Getting Lost in Belize

Mopan and Macal Rivers come together at Branch Mouth
Day One Con't: On the way to Parrot's Nest, we took a wrong turn (easy to do, signs are not very common.) Ten minutes later down a bumpy dirt road,  we ended up at a beautiful river with an Iganua Preserve. Later on we find out this is  Branch Mouth Park. The area where the Mopan and Macal Rivers come together to form the Belize River.
Very nature-ish.

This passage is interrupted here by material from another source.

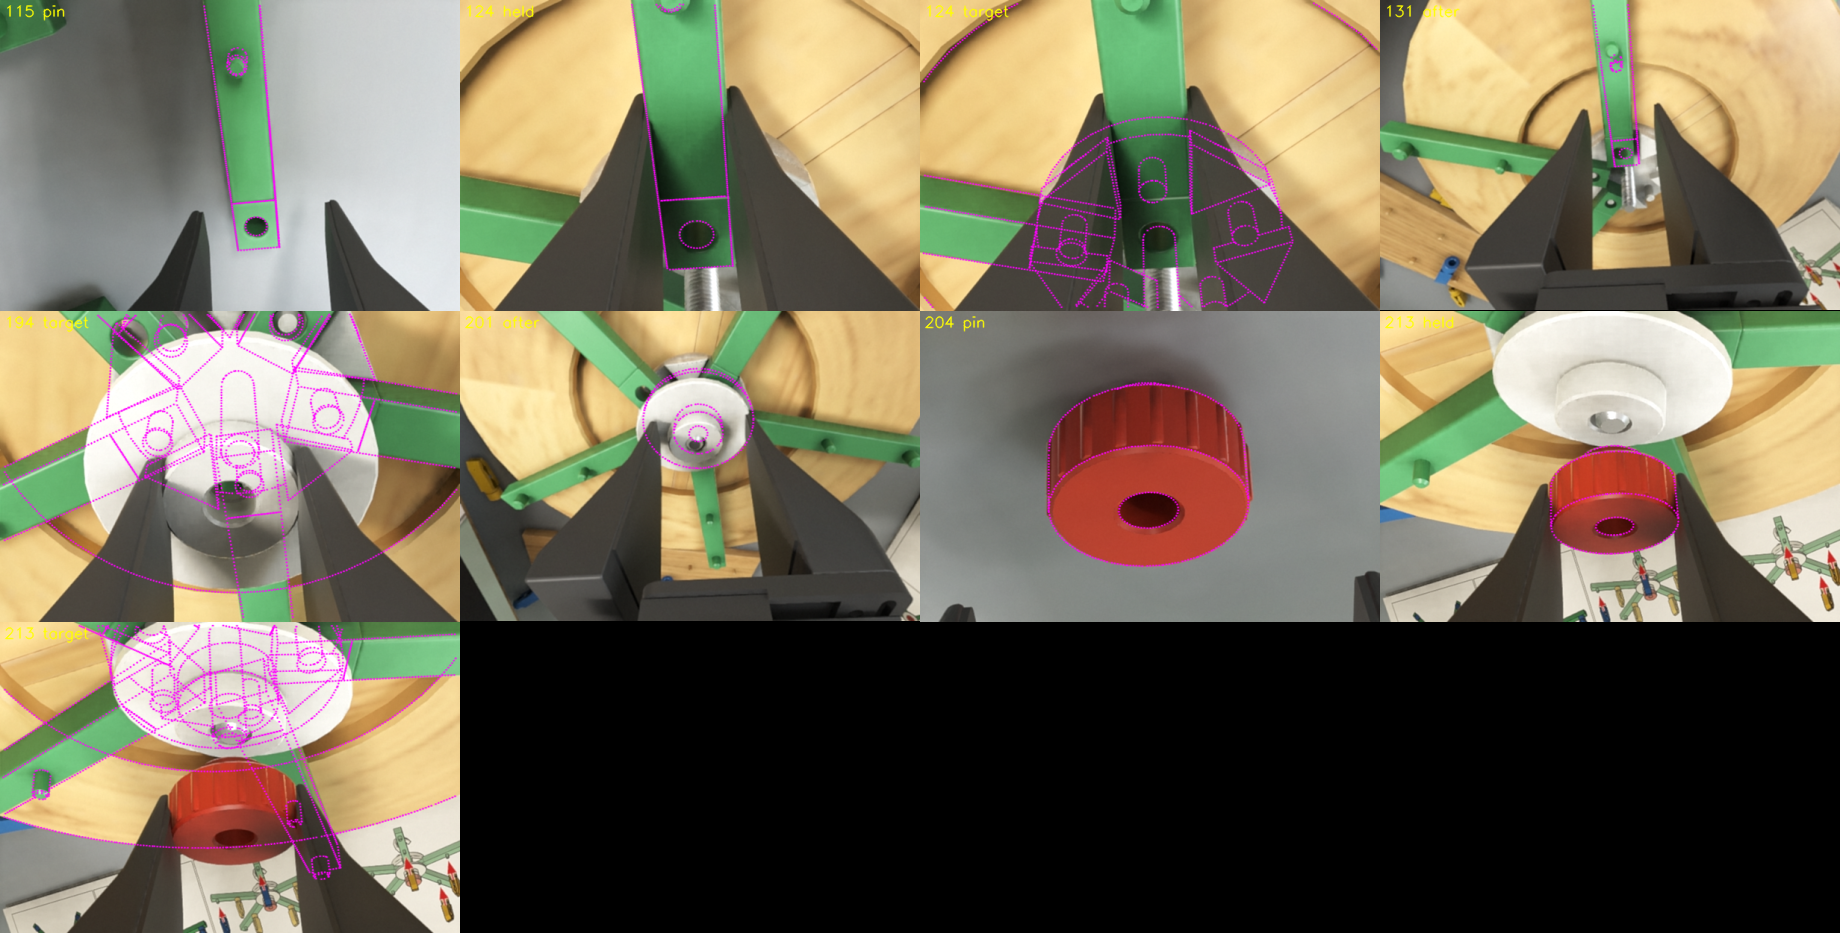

A wonderful local man decided  to watch over the Iguana's so the 'bamboo chicken' don't get caught and eaten by Belizeans.He's successful, and has turned this area into an Iguana Preserve.The Iguana's were getting a feeding of lettuce, and it was so interesting to watch them move around so freely, and eerily so dang fast.
They would be terrific guard Iguana's if possible.




After we soaked in this scene, we investigated the wooden hammock bridge.  It sure didn't look too steady, it was missing some boards,
and there was a definite rickety-ness to the bridge.

We did watch a motorcycler ride across the bridge and frankly we were all holding our breath.  And really couldn't believe our eyes. But there are
families that live on the other side of the Macal River, and this is the only way to get to their home without tacking on an extra hour to their travels. We did hear from our hosts at Parrot Nest, that they did see the hammock bridge break when a motorcyclist actually fell in the water as he attempted to cross. This could explain why the motorcyclist we saw took a reaaally long time waiting at the start before he went across.

Then we had some fun on the bridge, going to and fro before we ventured off to find our cabin at Parrot's Nest.